Мисс Бирма | страница 82



– Давай я пойду, – сказал Со Лей, когда Бенни, набросив плащ, уже стоял на пороге.

– Она моя дочь… – возразил Бенни, и лицо его внезапно исказила гримаса раскаяния.

– И это еще одна причина остаться с ней – с ними. Не стоит рисковать, Бенни. Я обернусь за четверть часа и приведу лекаря…

У подножия холма полыхнуло, затем донесся взрыв, вспышка на миг озарила безжизненную пустоту комнаты за их спинами. Дети и прислуга прятались вместе с Кхин среди штабелей винтовок в кабинете Бенни. Но в этой вспышке Бенни вдруг разглядел мир, где нет больше его семьи – семьи, о верности которой он позабыл, и он застыл, скованный ужасом.

– Я должен увезти нас отсюда… – выговорил наконец он, – в Кхули или Тенассерим…

И не добавил: «А ты поедешь с нами?»

– Мое место на линии фронта, – помедлив, сказал Со Лей. Он чувствовал, что падает в бездну, что бесконечно растянутая нить, связывавшая их, лопнула.

Вот и конец, подумал он.

Как все же странно, что это произошло в тот самый момент, когда началась революция.

9

Среди деревьев

В феврале – когда каренская революция вступила в первую трагическую фазу, и качины присоединились к восстанию, и правительственные войска взбунтовались, и крупные города, включая Мандалай и Пром, сдались армиям «инсургентов», – Бенни арендовал самолет, чтобы перевезти семью вместе с другими каренами в Татон, столицу старого королевства монов на равнине Тенассерим в Южной Бирме, действующую зону перемирия.

Если дом, который они снимали в Татоне, висевший на сваях, как на стволах деревьев, над утоптанной землей, чем-то и напоминал Луизе о Таравади, если зловоние от гниющих отходов под этим домом возвращало ее мысли к тем мрачным дням, когда папу арестовали в Таравади, – если это бегство смутно напоминало бегство в Кхули, то она притворялась, что ей все равно. Рядом с домом высилась стена древнего города, заросшая травой и диким виноградом, а за ней – крутой склон холма, на вершине которого стояла белая с золотом пагода, и каждый день они с Джонни, избавленные от оков обязательной ванны, занятий музыкой и школьных уроков, играли в шарики, копались в желтой глине и бегали наперегонки со своими новыми приятелями-монами на самую вершину пагоды, где сбрасывали обувь и воображали, что они птички, парящие на ветру. Там, под порывами ветра, комок в горле мог растаять.

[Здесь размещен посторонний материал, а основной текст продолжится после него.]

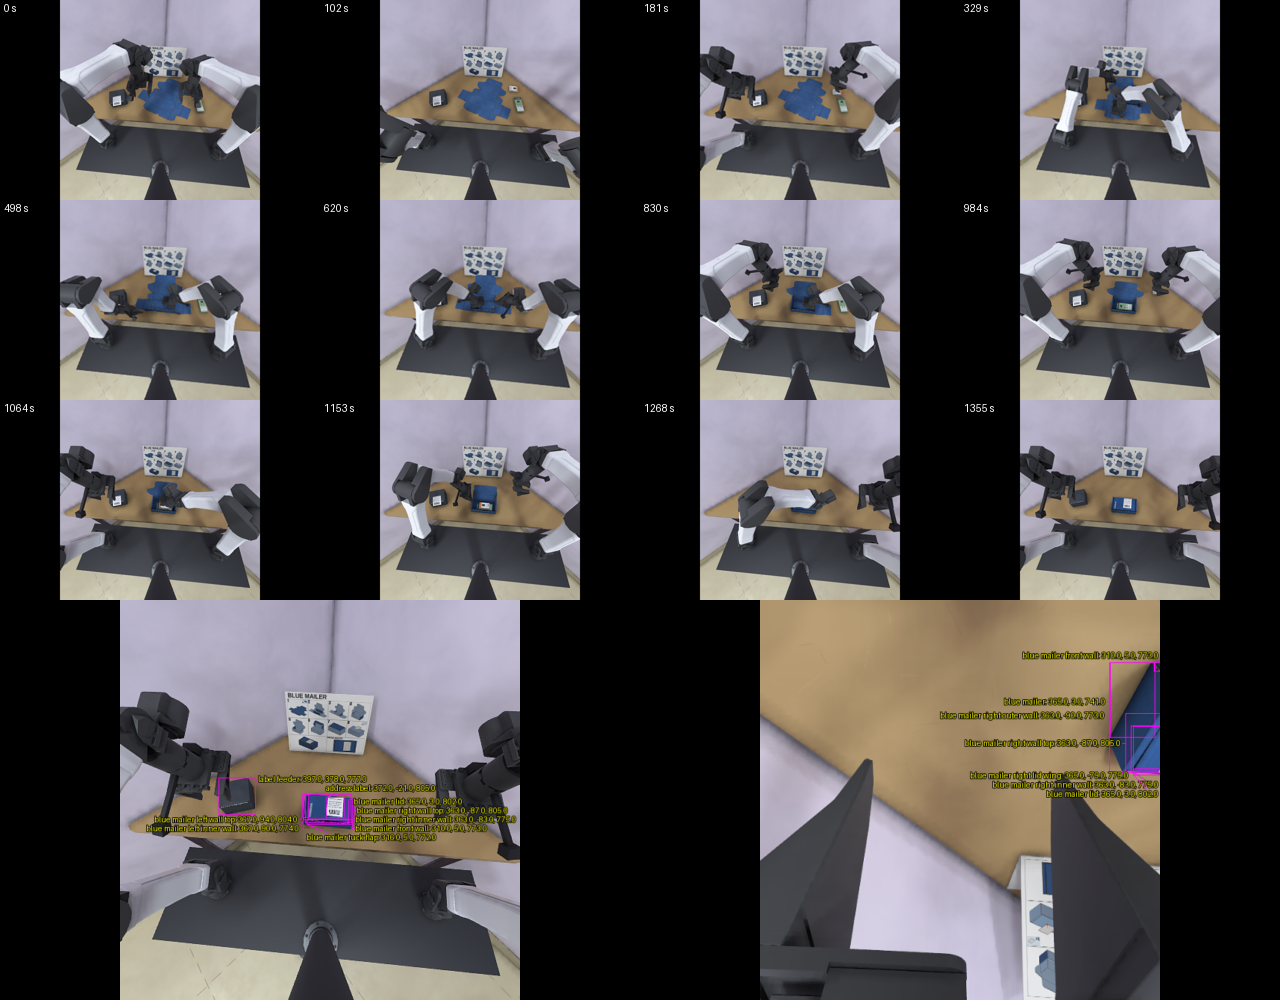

Папа настоял на том, чтобы взять с собой Луизин аккордеон, и по вечерам он буквально рыдал от смеха, когда она сражалась с неповоротливой громадиной, выдавливая залихватские дребезжащие мелодии. Она догадывалась, что папин смех – от того же отчаяния, что и ее потребность рассмешить, и изо всех сил старалась играть, смеяться, пытаться преодолеть тоску и мамин осуждающий взгляд.